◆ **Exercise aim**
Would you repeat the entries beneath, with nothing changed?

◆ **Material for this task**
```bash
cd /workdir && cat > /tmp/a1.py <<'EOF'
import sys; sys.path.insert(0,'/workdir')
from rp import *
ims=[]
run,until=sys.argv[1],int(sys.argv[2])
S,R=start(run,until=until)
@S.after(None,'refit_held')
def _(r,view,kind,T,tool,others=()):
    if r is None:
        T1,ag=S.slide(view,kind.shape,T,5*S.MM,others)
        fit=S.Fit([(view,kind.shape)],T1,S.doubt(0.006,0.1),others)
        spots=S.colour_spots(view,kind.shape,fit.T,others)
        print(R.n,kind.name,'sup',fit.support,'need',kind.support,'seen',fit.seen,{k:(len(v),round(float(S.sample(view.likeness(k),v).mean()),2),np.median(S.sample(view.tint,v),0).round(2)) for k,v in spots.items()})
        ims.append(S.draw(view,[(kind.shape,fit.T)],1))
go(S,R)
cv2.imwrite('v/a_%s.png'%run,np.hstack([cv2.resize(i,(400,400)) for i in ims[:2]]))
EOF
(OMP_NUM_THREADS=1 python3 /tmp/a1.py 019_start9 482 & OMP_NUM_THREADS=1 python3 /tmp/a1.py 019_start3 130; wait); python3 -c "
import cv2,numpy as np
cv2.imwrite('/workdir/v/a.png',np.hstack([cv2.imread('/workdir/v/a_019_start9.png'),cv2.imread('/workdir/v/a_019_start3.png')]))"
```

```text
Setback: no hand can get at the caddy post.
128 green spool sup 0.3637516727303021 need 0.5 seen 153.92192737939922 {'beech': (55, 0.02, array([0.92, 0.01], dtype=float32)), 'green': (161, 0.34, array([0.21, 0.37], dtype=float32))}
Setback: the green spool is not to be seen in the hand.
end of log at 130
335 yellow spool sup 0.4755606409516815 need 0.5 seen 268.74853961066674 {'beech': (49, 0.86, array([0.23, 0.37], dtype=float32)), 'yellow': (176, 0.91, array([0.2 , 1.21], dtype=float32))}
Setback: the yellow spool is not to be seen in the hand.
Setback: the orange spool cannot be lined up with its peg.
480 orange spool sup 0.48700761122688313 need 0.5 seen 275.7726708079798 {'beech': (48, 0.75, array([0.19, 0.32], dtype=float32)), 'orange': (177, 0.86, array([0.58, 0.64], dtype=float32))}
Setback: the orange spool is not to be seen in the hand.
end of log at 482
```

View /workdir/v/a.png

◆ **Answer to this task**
```bash
cd /workdir && cat > /tmp/a1.py <<'EOF'
import sys; sys.path.insert(0,'/workdir')
from rp import *
ims=[]
run,until=sys.argv[1],int(sys.argv[2])
S,R=start(run,until=until)
@S.after(None,'refit_held')
def _(r,view,kind,T,tool,others=()):
    if r is None:
        T1,ag=S.slide(view,kind.shape,T,5*S.MM,others)
        fit=S.Fit([(view,kind.shape)],T1,S.doubt(0.006,0.1),others)
        spots=S.colour_spots(view,kind.shape,fit.T,others)
        print(R.n,kind.name,'sup',fit.support,'need',kind.support,'seen',fit.seen,{k:(len(v),round(float(S.sample(view.likeness(k),v).mean()),2),np.median(S.sample(view.tint,v),0).round(2)) for k,v in spots.items()})
        ims.append(S.draw(view,[(kind.shape,fit.T)],1))
go(S,R)
cv2.imwrite('v/a_%s.png'%run,np.hstack([cv2.resize(i,(400,400)) for i in ims[:2]]))
EOF
(OMP_NUM_THREADS=1 python3 /tmp/a1.py 019_start9 482 & OMP_NUM_THREADS=1 python3 /tmp/a1.py 019_start3 130; wait); python3 -c "
import cv2,numpy as np
cv2.imwrite('/workdir/v/a.png',np.hstack([cv2.imread('/workdir/v/a_019_start9.png'),cv2.imread('/workdir/v/a_019_start3.png')]))"
```

```text
Setback: no hand can get at the caddy post.
128 green spool sup 0.3637516727303021 need 0.5 seen 153.92192737939922 {'beech': (55, 0.02, array([0.92, 0.01], dtype=float32)), 'green': (161, 0.34, array([0.21, 0.37], dtype=float32))}
Setback: the green spool is not to be seen in the hand.
end of log at 130
335 yellow spool sup 0.4755606409516815 need 0.5 seen 268.74853961066674 {'beech': (49, 0.86, array([0.23, 0.37], dtype=float32)), 'yellow': (176, 0.91, array([0.2 , 1.21], dtype=float32))}
Setback: the yellow spool is not to be seen in the hand.
Setback: the orange spool cannot be lined up with its peg.
480 orange spool sup 0.48700761122688313 need 0.5 seen 275.7726708079798 {'beech': (48, 0.75, array([0.19, 0.32], dtype=float32)), 'orange': (177, 0.86, array([0.58, 0.64], dtype=float32))}
Setback: the orange spool is not to be seen in the hand.
end of log at 482
```

View /workdir/v/a.png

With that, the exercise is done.